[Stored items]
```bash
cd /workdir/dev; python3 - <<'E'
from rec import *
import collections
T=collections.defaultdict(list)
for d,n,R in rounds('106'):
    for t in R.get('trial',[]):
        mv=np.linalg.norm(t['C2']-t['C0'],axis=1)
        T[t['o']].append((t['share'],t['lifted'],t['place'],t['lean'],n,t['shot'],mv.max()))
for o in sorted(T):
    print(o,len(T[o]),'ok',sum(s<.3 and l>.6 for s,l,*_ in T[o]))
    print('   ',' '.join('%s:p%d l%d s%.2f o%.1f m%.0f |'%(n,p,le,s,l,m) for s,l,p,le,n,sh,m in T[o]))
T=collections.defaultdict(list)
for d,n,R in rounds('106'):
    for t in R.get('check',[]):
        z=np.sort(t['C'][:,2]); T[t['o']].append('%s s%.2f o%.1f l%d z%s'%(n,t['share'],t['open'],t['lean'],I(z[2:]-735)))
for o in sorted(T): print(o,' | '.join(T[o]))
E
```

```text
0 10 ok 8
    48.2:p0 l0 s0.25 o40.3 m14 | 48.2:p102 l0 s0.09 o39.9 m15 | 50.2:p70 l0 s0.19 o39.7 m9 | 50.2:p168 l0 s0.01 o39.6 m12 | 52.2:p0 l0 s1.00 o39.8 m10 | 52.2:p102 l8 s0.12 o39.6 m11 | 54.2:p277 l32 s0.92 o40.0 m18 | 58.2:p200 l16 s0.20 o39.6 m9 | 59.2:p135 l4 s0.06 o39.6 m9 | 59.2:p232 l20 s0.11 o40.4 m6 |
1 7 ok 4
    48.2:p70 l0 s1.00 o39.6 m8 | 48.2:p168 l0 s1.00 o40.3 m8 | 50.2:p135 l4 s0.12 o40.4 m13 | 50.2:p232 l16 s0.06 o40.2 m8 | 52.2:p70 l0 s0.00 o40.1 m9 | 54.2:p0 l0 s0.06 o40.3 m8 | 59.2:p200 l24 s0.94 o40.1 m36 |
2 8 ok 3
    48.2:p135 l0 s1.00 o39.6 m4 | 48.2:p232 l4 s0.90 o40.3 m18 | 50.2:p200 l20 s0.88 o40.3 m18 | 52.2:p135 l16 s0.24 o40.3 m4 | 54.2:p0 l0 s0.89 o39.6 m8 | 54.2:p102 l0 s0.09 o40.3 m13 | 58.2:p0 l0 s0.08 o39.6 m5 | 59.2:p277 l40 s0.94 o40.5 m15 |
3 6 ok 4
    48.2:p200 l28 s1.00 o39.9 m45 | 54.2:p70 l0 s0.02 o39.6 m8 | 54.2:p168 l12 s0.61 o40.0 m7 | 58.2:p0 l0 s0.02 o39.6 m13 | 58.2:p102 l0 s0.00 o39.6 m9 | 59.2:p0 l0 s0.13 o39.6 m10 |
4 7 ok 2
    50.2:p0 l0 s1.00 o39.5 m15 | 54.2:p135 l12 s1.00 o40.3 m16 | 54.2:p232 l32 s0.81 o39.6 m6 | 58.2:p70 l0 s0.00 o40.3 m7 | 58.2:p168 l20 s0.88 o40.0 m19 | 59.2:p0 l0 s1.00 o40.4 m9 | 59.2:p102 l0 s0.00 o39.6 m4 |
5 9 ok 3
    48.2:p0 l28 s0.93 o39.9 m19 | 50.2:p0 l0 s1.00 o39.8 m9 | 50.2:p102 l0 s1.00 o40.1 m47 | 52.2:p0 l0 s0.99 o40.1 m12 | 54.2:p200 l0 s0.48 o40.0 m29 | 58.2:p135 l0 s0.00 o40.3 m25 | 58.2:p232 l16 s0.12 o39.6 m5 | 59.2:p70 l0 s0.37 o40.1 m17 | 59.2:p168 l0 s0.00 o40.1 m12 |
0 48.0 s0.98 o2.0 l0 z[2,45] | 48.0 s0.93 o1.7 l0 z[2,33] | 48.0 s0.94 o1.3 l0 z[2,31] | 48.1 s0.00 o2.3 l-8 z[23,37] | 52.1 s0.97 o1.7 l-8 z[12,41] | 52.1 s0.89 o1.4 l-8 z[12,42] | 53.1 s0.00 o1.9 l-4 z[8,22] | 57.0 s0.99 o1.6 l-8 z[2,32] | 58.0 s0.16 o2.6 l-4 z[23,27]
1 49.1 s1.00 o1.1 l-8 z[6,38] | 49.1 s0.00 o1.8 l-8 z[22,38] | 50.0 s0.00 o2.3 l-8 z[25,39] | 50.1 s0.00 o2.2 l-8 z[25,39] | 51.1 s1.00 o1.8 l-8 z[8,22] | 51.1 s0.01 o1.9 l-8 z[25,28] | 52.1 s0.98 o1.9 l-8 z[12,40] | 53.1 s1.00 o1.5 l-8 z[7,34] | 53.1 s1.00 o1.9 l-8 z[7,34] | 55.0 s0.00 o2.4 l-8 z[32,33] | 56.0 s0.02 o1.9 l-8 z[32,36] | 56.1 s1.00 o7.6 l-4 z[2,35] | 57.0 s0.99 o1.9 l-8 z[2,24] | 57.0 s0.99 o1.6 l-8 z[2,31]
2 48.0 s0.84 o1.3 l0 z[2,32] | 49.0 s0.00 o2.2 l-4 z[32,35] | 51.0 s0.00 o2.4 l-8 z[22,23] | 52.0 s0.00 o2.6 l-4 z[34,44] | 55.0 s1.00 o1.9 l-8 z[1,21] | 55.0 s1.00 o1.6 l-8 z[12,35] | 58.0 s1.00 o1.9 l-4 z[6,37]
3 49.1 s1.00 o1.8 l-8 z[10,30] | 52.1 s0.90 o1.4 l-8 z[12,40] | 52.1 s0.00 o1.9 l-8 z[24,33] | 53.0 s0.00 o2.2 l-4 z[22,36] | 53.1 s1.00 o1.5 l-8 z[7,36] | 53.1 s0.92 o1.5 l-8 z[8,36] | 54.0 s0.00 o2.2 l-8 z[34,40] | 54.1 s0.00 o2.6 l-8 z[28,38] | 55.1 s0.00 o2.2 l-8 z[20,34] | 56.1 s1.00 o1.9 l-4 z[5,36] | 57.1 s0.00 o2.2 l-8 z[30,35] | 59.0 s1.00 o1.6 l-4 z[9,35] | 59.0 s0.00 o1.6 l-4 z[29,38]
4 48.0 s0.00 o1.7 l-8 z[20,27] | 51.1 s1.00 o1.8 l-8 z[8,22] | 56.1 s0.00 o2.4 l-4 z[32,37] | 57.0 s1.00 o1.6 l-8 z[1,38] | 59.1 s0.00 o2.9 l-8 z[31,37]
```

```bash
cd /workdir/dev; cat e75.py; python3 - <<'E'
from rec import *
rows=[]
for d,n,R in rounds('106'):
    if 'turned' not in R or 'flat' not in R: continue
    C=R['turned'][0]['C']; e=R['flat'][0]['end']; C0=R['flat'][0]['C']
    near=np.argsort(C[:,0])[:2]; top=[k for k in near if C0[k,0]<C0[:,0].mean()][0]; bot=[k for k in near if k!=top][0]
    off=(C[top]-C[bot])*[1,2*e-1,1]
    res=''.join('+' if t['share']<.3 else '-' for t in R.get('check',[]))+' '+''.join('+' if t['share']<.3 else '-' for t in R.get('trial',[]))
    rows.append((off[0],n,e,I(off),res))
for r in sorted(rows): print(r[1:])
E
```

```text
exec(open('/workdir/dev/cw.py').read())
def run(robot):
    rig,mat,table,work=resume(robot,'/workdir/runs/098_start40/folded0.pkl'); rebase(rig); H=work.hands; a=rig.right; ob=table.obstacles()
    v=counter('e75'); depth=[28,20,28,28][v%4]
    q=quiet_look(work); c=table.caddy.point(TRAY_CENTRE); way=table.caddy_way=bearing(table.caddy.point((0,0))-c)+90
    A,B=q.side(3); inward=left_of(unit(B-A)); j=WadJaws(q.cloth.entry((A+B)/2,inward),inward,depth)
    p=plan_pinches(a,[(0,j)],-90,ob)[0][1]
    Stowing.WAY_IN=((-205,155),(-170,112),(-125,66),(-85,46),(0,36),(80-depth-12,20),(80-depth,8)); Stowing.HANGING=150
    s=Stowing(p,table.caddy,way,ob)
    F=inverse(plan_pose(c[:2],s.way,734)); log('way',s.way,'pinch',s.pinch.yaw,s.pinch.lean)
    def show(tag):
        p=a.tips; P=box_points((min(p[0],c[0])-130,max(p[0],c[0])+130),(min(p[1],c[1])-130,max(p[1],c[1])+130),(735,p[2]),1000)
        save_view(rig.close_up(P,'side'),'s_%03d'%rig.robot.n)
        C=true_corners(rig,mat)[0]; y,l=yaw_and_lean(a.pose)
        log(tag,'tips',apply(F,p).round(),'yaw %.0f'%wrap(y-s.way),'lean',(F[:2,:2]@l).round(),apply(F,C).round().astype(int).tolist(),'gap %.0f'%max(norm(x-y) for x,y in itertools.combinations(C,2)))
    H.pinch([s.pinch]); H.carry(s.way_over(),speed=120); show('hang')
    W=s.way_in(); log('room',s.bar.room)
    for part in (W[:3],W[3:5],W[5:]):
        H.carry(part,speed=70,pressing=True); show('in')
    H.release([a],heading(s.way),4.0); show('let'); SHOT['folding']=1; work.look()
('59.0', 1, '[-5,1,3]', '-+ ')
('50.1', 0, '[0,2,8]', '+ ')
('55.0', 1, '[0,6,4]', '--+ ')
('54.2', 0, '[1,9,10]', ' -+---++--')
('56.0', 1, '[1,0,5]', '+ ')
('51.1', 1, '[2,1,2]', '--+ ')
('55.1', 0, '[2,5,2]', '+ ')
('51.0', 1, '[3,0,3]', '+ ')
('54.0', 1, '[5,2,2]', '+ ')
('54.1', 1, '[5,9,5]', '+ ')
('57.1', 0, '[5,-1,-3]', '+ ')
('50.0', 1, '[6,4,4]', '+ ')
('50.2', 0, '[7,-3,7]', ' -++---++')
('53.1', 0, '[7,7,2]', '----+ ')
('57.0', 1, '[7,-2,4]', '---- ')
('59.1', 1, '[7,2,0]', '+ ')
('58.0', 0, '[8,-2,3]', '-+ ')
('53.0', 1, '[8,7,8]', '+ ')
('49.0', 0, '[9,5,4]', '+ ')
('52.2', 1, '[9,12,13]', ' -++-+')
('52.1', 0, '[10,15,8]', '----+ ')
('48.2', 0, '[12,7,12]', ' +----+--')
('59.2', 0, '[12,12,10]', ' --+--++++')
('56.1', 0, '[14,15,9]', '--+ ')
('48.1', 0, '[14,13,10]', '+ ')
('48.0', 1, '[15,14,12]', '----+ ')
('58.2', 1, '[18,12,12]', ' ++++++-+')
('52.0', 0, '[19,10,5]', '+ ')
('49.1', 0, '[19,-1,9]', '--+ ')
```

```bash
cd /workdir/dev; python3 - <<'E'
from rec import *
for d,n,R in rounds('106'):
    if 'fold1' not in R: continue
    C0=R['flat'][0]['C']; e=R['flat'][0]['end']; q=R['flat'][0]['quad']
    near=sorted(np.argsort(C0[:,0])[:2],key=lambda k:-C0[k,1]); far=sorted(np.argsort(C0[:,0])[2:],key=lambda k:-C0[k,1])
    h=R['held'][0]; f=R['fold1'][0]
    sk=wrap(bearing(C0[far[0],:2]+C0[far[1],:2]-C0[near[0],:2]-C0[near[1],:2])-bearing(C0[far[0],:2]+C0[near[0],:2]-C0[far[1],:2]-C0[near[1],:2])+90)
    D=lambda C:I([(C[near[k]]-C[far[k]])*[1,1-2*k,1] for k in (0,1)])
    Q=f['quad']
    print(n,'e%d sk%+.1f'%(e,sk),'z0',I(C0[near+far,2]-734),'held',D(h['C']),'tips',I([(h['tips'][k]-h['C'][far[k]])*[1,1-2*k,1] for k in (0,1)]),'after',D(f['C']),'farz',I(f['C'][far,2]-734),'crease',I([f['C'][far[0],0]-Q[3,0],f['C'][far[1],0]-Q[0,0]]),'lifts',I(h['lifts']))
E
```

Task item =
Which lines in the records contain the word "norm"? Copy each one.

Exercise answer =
        mv=np.linalg.norm(t['C2']-t['C0'],axis=1)
        log(tag,'tips',apply(F,p).round(),'yaw %.0f'%wrap(y-s.way),'lean',(F[:2,:2]@l).round(),apply(F,C).round().astype(int).tolist(),'gap %.0f'%max(norm(x-y) for x,y in itertools.combinations(C,2)))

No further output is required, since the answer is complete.